In the run-up to this year’s Presidential elections, Courts of Appeals have found such unconstitutionally racist and/or partisan discriminatory intent behind voter ID laws in North Carolina (4th Circuit), Texas (5th Circuit, en banc), and Wisconsin (7th Circuit).  The election law project at the Ohio State University law school and the Brennan Center for Justice at NYU (which has been a friend of the court in some of these cases) have useful compendia of case documents and commentaries on these and other voter ID lawsuits.

These and other lawsuits challenging ID requirements to vote are continuing, but none of them are likely to be resolved by the Supreme Court until its current vacancy is filled. Any decisions by the Circuit Courts — even contradictory ones — are likely to be upheld by 4-4 vote of an equally divided Supreme Court, even if four Justices vote to review those lower court decisions. And in the meantime, any of those decisions not stayed by the lower courts themselves will presumably remain in force for the coming elections. Any application to the Supreme Court for a stay will probably also be denied by an equally divided court, as happened late last month with an application for a stay of the North Carolina ruling by the 4th Circuit.

So far, there don’t appear to be major conflicts between the Circuit Courts. Many state voter ID laws have been overturned.  But the Supreme Court deadlock makes it impossible for the key Supreme Court precedent in Crawford v. Marion County Election Board (2008) to be reversed, no matter how many lower court judges write opinions urging it be reconsidered, like this one by US District Judge James D. Peterson in July of this year:

Wisconsin’s voter ID law has been challenged as unconstitutional before, in both federal and state court. In the federal case, Frank v. Walker, the Seventh Circuit held that Wisconsin’s voter ID law is similar, in all the ways that matter, to Indiana’s voter ID law, which the United States Supreme Court upheld in Crawford v. Marion County Election Board. The important takeaways from Frank and Crawford are: (1) voter ID laws protect the integrity of elections and thereby engender confidence in the electoral process; (2) the vast majority of citizens have qualifying photo IDs, or could get one with reasonable effort; and (3) even if some people would have trouble getting an ID, and even if those people tend to be minorities, voter ID laws are not facially unconstitutional. I am bound to follow Frank and Crawford, so plaintiffs’ effort to get me to toss out the whole voter ID law fails. If it were within my purview, I would reevaluate Frank and Crawford

The Indiana law upheld by the Supreme Court in its Crawford decision required any voter who wasn’t able to show acceptable ID credentials at a polling place on election day to appear in person at the county courthouse, within 10 days after the election, to execute a declaration regarding their inability to obtain ID.

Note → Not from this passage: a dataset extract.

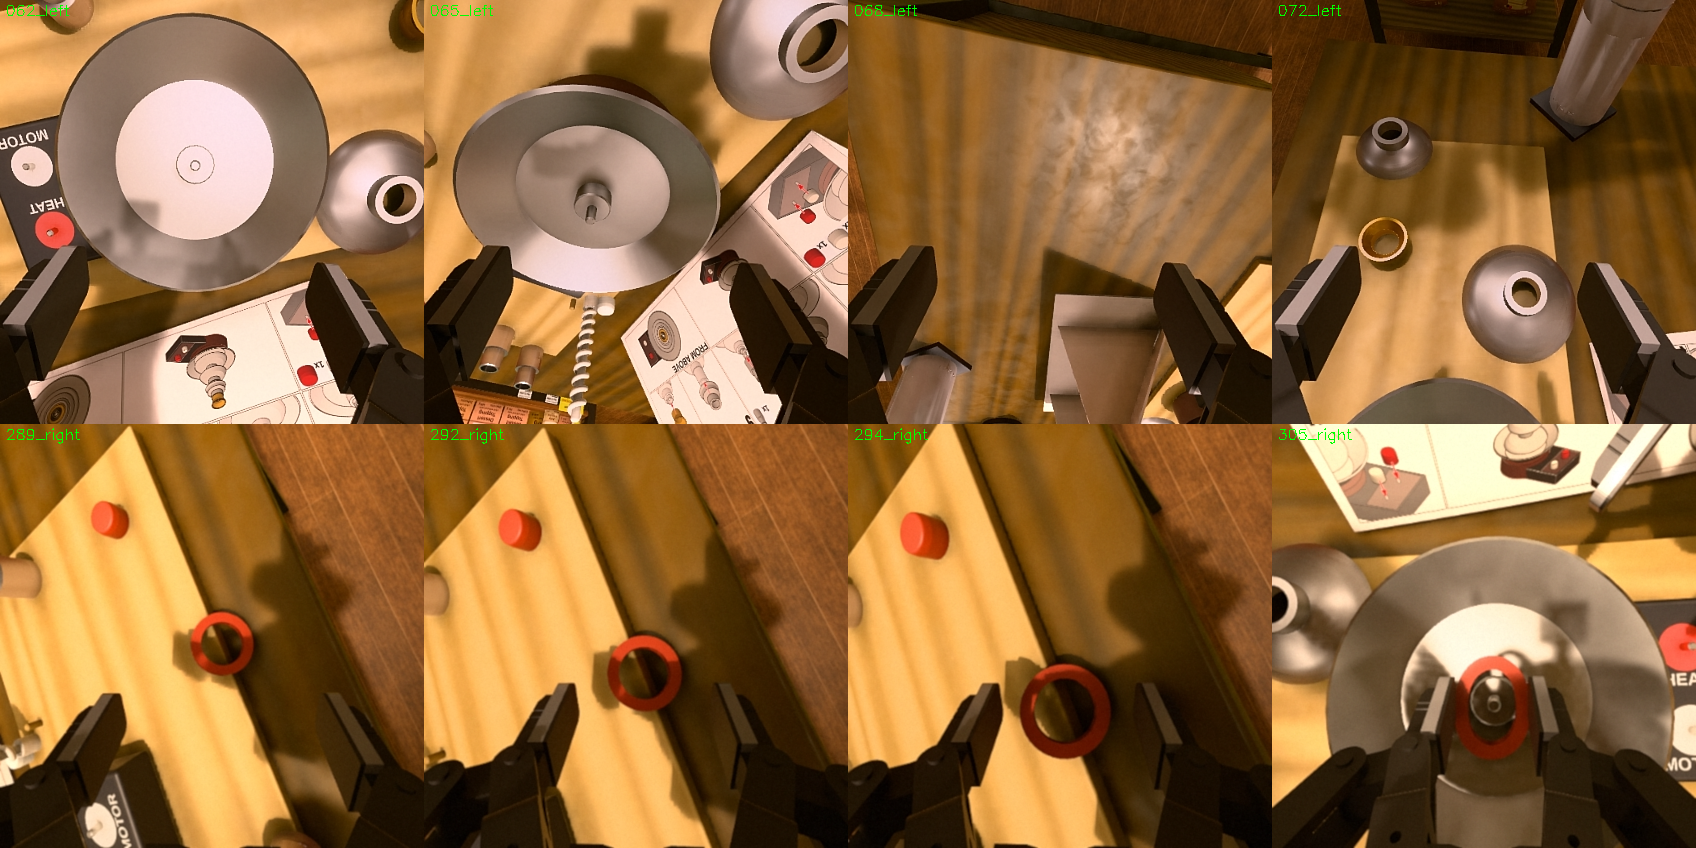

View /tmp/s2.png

By definition, none of these people have driver’s licenses. In many cases, lack of ID and lack of mobility form a vicious circle: People can’t drive or fly without ID, but they can’t get ID without traveling to the state or city where they were born to obtain a birth certificate or other prerequisite documents.  Many counties in Indiana and throughout the US have no public transit at all, while others have transit systems that serve only limited areas and routes. It’s hard to see how any court could characterize a requirement for non-drivers, especially those who reside in rural areas with no public transit, to get to the county seat during business hours (when friends or family who might be available to drive them are most likely to be working) within 10 days as only a “minimal” burden or restriction on the right to vote.

Not yet mentioned in any of these lawsuits, so far as we can tell, is the REAL-ID Act, which will make it even harder to obtain state-issued ID credentials and multiply the numbers of people disenfranchised by ID requirements for voting.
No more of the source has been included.